Страница 12 из 13
– А тела? – удивился я. – Что же, их уничтожили?
– Да нет, – ответил Бирн. – Хранились в холодильнике некоторое время, но потом списали за ненадобностью. А куда деваться? Сейчас почти нереально найти работу, а тело всё-таки требует реализации многих потребностей. Ну, что я вам рассказываю? Сами понимаете. Давайте-ка лучше займёмся вашим случаем. Вы говорите, что слишком обострённо всё чувствуете. Но, как я вам уже много раз повторял, это очень субъективно. Зависит от вашего отношения. Так почему же вы не делаете упражнения?
– Понятно почему, – я мотнул головой, отчего стрельнуло в шею, вокруг головы заплясали яркие вспышки, и я еле не отключился снова. – Когда вы мне их показывали, я был не вполне в состоянии воспринимать ваши объяснения. Да и сейчас не испытываю энтузиазма.
– Ну и зря, – сочувственно произнёс Бирн. – По сути, психологические тренировки – это единственное, что по-настоящему может вам помочь. Давайте-ка. Сядьте поудобнее. Закройте глаза.
Я постарался усесться потвёрже, но ягодицы даже сквозь толстый халат воспринимали скамейку как недружелюбную шершавую и бугристую поверхность. Через закрытые веки пробивалось достаточное количество света, чтобы мне хотелось зажмуриться ещё сильнее.
– Найдите в своём теле любое ощущение, которое вы можете воспринимать постоянно и наиболее отчётливо, – сказал Бирн. – Например, это может быть дыхание, течение крови в сосудах или шевеление тестикул на голове.
– У меня нет тестикул на голове, – заметил я.

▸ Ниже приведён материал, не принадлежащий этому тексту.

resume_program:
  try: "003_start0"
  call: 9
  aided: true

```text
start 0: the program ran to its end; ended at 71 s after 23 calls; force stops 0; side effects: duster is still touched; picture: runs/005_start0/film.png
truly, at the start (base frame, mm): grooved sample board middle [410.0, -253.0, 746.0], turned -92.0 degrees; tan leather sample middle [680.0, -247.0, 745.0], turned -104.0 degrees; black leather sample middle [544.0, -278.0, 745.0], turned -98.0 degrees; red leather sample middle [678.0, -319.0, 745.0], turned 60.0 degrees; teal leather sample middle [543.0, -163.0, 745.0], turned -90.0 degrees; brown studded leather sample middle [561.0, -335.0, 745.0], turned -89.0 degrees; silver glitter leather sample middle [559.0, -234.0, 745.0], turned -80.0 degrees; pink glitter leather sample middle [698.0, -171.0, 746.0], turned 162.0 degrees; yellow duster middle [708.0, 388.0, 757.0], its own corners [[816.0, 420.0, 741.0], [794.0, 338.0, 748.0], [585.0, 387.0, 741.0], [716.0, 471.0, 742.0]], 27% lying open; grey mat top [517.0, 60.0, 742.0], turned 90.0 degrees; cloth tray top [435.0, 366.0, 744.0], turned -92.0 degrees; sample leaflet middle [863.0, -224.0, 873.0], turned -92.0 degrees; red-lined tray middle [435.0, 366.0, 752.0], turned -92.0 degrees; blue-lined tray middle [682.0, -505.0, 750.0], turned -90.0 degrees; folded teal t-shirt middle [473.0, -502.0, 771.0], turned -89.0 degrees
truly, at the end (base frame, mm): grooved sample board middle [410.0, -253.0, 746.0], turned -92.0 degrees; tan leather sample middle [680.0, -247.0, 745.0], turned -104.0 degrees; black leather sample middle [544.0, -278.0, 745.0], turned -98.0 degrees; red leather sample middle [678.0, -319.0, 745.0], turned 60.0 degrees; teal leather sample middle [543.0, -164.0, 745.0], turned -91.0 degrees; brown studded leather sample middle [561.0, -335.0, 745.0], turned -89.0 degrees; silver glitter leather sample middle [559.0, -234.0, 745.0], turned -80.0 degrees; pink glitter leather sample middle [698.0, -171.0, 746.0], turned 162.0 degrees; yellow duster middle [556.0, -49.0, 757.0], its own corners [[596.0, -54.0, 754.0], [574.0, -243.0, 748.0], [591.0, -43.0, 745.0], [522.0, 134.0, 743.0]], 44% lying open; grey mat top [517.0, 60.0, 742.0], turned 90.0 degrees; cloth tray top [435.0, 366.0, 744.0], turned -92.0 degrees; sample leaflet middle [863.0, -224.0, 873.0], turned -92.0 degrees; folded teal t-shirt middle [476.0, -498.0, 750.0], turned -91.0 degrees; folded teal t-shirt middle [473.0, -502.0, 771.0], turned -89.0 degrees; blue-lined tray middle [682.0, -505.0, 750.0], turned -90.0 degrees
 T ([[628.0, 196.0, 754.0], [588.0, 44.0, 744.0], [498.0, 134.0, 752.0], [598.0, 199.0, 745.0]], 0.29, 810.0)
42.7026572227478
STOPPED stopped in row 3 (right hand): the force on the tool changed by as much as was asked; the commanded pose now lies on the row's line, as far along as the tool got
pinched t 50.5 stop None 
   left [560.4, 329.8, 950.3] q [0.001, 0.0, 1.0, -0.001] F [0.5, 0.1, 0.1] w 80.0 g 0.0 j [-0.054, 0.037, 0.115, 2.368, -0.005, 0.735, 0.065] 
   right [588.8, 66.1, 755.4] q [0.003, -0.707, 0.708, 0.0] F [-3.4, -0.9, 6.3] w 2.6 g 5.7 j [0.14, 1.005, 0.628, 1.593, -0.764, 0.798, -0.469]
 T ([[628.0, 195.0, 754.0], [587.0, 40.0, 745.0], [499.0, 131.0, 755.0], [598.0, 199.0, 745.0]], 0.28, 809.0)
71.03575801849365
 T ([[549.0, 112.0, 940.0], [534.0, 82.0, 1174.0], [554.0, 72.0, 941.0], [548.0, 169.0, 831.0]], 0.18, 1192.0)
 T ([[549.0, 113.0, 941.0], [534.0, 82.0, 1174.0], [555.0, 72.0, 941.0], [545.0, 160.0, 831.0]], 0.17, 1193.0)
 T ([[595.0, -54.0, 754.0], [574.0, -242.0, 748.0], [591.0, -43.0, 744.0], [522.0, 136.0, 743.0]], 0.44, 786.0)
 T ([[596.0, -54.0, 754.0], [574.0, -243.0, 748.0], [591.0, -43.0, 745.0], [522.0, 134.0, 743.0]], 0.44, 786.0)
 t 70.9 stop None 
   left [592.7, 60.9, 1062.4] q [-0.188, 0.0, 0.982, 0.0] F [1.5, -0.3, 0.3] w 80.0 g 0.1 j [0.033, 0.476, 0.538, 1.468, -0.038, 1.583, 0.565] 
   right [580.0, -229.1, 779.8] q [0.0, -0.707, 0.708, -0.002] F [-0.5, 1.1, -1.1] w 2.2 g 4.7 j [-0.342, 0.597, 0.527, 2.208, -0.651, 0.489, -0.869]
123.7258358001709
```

– Простите, – сказал Бирн. – Мне приходилось работать с разными пациентами. Ну, предположим, сосредоточьтесь на своём дыхании, если вы его чётко ощущаете. Почувствуйте, как на каждом вдохе расширяется грудная клетка, а на каждом выдохе…
Грудную клетку я чувствовал очень хорошо. Каждое ребро напрягалось, хрустело, пыталось освободиться от прилипших к нему мышц. По нервам меж рёбер бегали сгустки электричества, обжигая, вызывая содрогание. Кроме этого, кололо справа в ягодице, давило в левом виске, кружилась голова, и стоило огромных усилий держать голову прямо, чтобы она не клонилась ни в одну из сторон.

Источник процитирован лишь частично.